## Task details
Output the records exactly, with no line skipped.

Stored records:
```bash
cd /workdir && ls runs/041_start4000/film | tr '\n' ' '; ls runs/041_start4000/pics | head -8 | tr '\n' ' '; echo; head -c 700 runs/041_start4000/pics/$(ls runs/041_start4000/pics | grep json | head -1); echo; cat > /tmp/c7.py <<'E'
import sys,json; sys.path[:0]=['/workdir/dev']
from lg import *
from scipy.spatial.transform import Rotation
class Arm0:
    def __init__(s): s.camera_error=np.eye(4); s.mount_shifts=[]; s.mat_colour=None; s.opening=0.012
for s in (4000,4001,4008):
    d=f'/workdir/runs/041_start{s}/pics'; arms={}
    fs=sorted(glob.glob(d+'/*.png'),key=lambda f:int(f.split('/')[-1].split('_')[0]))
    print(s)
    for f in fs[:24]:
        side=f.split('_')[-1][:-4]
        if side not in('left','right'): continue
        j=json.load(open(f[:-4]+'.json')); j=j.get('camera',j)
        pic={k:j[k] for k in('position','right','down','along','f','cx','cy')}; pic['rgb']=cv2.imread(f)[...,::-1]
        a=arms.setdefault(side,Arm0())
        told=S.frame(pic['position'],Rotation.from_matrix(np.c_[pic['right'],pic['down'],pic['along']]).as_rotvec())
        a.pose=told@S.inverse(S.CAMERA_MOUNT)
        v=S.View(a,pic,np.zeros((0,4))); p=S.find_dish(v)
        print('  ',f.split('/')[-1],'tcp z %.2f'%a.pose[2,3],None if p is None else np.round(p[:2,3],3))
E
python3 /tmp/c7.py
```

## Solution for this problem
```bash
cd /workdir && ls runs/041_start4000/film | tr '\n' ' '; ls runs/041_start4000/pics | head -8 | tr '\n' ' '; echo; head -c 700 runs/041_start4000/pics/$(ls runs/041_start4000/pics | grep json | head -1); echo; cat > /tmp/c7.py <<'E'
import sys,json; sys.path[:0]=['/workdir/dev']
from lg import *
from scipy.spatial.transform import Rotation
class Arm0:
    def __init__(s): s.camera_error=np.eye(4); s.mount_shifts=[]; s.mat_colour=None; s.opening=0.012
for s in (4000,4001,4008):
    d=f'/workdir/runs/041_start{s}/pics'; arms={}
    fs=sorted(glob.glob(d+'/*.png'),key=lambda f:int(f.split('/')[-1].split('_')[0]))
    print(s)
    for f in fs[:24]:
        side=f.split('_')[-1][:-4]
        if side not in('left','right'): continue
        j=json.load(open(f[:-4]+'.json')); j=j.get('camera',j)
        pic={k:j[k] for k in('position','right','down','along','f','cx','cy')}; pic['rgb']=cv2.imread(f)[...,::-1]
        a=arms.setdefault(side,Arm0())
        told=S.frame(pic['position'],Rotation.from_matrix(np.c_[pic['right'],pic['down'],pic['along']]).as_rotvec())
        a.pose=told@S.inverse(S.CAMERA_MOUNT)
        v=S.View(a,pic,np.zeros((0,4))); p=S.find_dish(v)
        print('  ',f.split('/')[-1],'tcp z %.2f'%a.pose[2,3],None if p is None else np.round(p[:2,3],3))
E
python3 /tmp/c7.py
```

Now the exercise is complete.